- Jak tylko zaczynam myśleć o swojej grze w reprezentacji, to mam łzy w oczach. Bo gdy śpiewamy hymn przed meczem, to ma się takie dreszcze emocji… Odrzucamy wtedy wszyscy kule i obejmujemy się za barki, czujesz bliskość kolegów. Nie, żadne słowo nie odda tego, co się wtedy w środku człowieka dzieje – mówi obrońca Przemysław Świercz. – W takiej chwili wiesz, że robisz coś dla kraju. Zaszczytem jest noszenie koszulki z orłem na piersi – dodaje prawy skrzydłowy Adrian Stanecki.

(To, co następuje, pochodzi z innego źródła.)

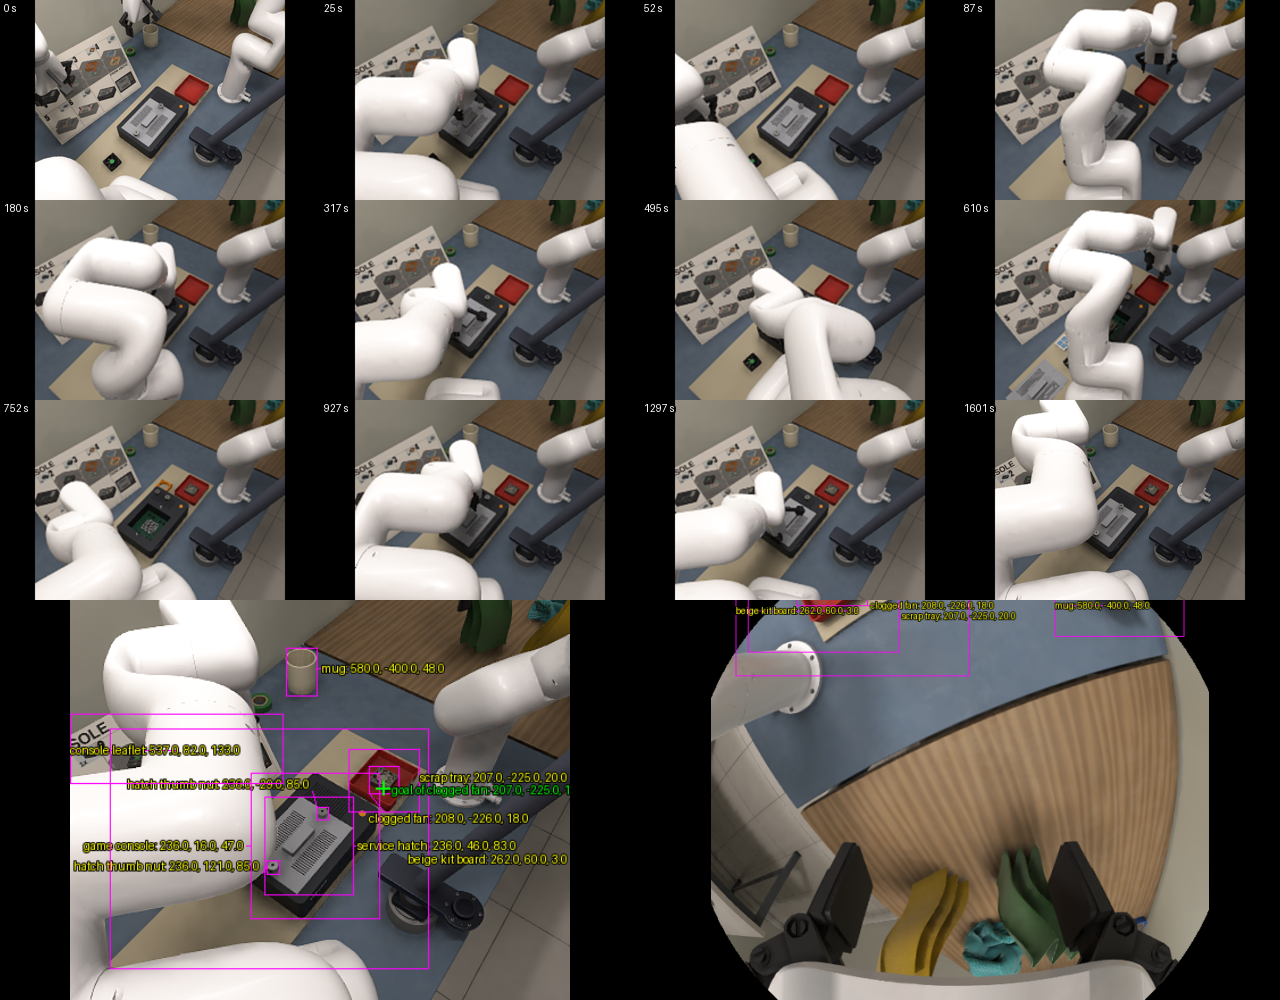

Nasza piłkarska reprezentacja, trenowana przez Marka Dragosza, zajęła 7. miejsce na zakończonych w listopadzie mistrzostwach świata w Amp futbolu.
Życie na maksa
Amp futbol to piłka nożna dla osób po jednostronnej amputacji kończyny dolnej lub z jej wrodzoną wadą, a w przypadku bramkarza kończyny górnej. Zasady są praktycznie takie same jak w zwykłej „kopanej”. Boisko ma wymiary 60 na 40 m. Mecz trwa 50 min (2 x 25 min, 10 min przerwy), są spalone, faule oraz kartki. Na boisko wychodzi szóstka zawodników pola i bramkarz.
Kiedy w Warszawie spotykam się ze Świerczem (Husaria Kraków) i Staneckim (Gloria Varsovia), pytają na wstępie, o czym będziemy rozmawiać, bo przecież w DGP nie ma działu sportowego. Wspólne tematy szybko się jednak znalazły, bo jeden z bramkarzy reprezentacji stracił rękę w wypadku w kopalni, a głównym sponsorem drużyny jest koncern energetyczny – a ja górnictwem i energetyką zajmuję się w gazecie na co dzień. Okazuje się również, że wszyscy trzymaliśmy kciuki za powrót Roberta Kubicy do Formuły 1. – Wytrwały, cierpliwy, silny – mówi o nim Przemysław Świercz. Gdy mówię, że ampfutboliści też tacy muszą być, chwilę się zastanawiają. – My Amp traktujemy raczej jako odskocznię, a nie dążenie do celu jak w przypadku Kubicy. To jego praca i życie, a dla nas dodatek, choć poświęcamy mu dużo czasu. To taka nasza trzecia noga, po rodzinie i pracy – śmieje się. – Mamy zawodnika, który grał w klubie w piłkę, ale uległ wypadkowi. Przyszedł do nas. Dla wielu chłopaków to jednak jest całe ich życie – zauważa Świercz.